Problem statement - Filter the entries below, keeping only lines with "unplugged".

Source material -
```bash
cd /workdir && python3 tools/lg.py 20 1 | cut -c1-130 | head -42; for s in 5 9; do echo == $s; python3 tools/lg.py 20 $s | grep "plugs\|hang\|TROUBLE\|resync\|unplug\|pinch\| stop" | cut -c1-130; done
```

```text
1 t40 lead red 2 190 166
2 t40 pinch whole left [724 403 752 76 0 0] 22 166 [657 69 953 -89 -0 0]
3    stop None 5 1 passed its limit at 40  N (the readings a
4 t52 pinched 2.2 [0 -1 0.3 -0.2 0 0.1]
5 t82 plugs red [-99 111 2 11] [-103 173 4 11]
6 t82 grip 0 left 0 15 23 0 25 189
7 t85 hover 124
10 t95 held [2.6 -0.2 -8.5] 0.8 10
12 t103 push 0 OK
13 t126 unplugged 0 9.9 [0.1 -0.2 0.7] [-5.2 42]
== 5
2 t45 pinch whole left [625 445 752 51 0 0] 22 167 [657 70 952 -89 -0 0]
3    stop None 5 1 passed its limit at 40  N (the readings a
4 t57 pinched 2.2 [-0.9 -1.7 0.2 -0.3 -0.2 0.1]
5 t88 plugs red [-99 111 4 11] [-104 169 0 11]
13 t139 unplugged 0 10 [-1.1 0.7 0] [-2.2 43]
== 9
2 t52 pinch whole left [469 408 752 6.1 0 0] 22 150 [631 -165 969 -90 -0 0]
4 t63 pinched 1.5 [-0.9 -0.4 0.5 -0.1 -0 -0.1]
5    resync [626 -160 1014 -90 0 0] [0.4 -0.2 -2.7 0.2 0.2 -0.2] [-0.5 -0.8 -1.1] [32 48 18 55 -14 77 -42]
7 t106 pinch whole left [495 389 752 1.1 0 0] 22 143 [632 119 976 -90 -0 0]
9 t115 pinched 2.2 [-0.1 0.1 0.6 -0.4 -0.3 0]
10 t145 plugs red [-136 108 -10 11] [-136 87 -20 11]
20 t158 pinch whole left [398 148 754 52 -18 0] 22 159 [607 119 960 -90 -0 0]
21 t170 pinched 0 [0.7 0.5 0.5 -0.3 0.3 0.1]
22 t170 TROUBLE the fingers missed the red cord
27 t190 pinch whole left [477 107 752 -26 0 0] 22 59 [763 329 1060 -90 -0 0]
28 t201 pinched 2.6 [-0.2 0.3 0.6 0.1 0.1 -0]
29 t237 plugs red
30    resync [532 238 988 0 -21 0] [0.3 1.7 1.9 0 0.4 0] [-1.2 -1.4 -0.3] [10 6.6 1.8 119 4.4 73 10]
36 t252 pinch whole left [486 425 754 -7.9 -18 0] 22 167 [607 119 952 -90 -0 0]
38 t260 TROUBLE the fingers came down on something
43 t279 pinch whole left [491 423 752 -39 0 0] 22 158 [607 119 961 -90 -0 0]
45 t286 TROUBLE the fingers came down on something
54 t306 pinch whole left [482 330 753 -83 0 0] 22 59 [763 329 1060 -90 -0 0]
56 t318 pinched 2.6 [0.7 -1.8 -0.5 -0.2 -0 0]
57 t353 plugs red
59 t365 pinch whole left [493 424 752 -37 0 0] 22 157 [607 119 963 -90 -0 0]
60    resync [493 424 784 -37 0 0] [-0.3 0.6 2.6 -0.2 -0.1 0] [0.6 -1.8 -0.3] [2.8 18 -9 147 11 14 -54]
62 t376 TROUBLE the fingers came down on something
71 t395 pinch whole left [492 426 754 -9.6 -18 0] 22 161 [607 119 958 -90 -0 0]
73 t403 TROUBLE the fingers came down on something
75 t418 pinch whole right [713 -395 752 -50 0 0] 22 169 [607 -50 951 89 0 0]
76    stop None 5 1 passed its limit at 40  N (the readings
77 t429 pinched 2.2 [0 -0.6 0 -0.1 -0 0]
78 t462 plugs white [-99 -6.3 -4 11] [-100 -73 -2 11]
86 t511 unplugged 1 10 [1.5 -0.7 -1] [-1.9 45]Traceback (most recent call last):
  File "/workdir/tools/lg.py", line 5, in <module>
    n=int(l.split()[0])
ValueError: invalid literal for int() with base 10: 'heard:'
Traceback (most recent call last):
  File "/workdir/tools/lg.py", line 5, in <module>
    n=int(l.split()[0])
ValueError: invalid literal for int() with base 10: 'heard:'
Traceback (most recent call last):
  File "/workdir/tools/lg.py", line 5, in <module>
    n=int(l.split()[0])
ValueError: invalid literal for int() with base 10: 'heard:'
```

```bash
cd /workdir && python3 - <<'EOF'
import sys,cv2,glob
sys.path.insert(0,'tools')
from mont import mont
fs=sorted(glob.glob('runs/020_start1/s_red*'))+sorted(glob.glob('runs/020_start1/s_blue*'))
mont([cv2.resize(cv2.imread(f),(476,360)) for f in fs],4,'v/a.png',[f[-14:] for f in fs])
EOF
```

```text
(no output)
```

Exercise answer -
13 t126 unplugged 0 9.9 [0.1 -0.2 0.7] [-5.2 42]
13 t139 unplugged 0 10 [-1.1 0.7 0] [-2.2 43]
86 t511 unplugged 1 10 [1.5 -0.7 -1] [-1.9 45]Traceback (most recent call last):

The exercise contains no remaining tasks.